Since I haven't used anything newer I can't comment on how they perform but I like what it delivers as it reminds me a bit of film.


Actuall, you said:
Quote:
I find the old 5D to be almost film like in it's rendering.

This is diffeent from you saying what you just claimed what you said Smile

But I guess we can agree that you meant what you said now and that digital cameras have linear imagers, unlike what film was (and still is Wink ).


PostPosted: Sun Oct 31, 2010 6:20 pm    Post subject: Reply with quote

You are being pedantic and straying perilously close to trolling.

Kindly refrain from the latter or I will lock this thread.


PostPosted: Tue Nov 02, 2010 5:22 pm    Post subject: Reply with quote

bob955i wrote:
You are being pedantic and straying perilously close to trolling.

I feel the need to agree here.

Anu, why is it a problem if somebody said that he finds a certain sensor rendering "film-like"? That's a perfect utterance of personal impression.
And there is no reason to prove that anybody is wrong here based on whatever evidence.

Please, let's get along together in a sensible and polite way, just as if it was the "real world", ok?


PostPosted: Tue Nov 02, 2010 6:13 pm    Post subject: Reply with quote

I agree that 5D rendering seems very similar to film. I also agree there are significant differences between sensor and film, the linearity of sensor, the non-linearity of film, sensor color metrics and film emulsion response to color, etc., which make the statement wildly inaccurate.
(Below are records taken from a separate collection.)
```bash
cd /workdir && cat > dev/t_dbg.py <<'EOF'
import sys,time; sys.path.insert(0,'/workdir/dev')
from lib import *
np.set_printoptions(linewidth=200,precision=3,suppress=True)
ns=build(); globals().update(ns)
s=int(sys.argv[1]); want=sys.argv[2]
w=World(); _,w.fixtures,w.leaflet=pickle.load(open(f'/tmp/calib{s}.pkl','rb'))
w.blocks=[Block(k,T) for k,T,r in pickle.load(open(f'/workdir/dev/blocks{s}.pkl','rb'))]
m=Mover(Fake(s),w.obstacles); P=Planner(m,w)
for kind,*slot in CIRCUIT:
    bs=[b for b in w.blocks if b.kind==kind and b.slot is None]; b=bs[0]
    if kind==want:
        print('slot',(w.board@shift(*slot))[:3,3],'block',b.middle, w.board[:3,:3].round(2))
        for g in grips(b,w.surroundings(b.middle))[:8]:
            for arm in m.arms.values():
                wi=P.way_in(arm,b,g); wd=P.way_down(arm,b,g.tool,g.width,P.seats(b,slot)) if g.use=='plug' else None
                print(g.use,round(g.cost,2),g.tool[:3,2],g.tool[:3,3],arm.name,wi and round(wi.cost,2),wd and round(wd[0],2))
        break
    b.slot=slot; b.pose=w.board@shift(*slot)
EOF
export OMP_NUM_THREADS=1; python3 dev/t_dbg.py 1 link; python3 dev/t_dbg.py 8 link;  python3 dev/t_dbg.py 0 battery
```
No doubt 5D1 is a great camera! I think it is the first digital camera to provide results similar to (nearly as good as) film.

I remember reading a few years ago ads from a camera manufacturer showing micro-lens modifications that minimize light loss due to light arriving at an angle.

The problem occurs when using lenses with large rear elements -- light from the circumference of the rear element hits the micro-lens array at a steep angle; some of that light gets lost before reaching the sensor.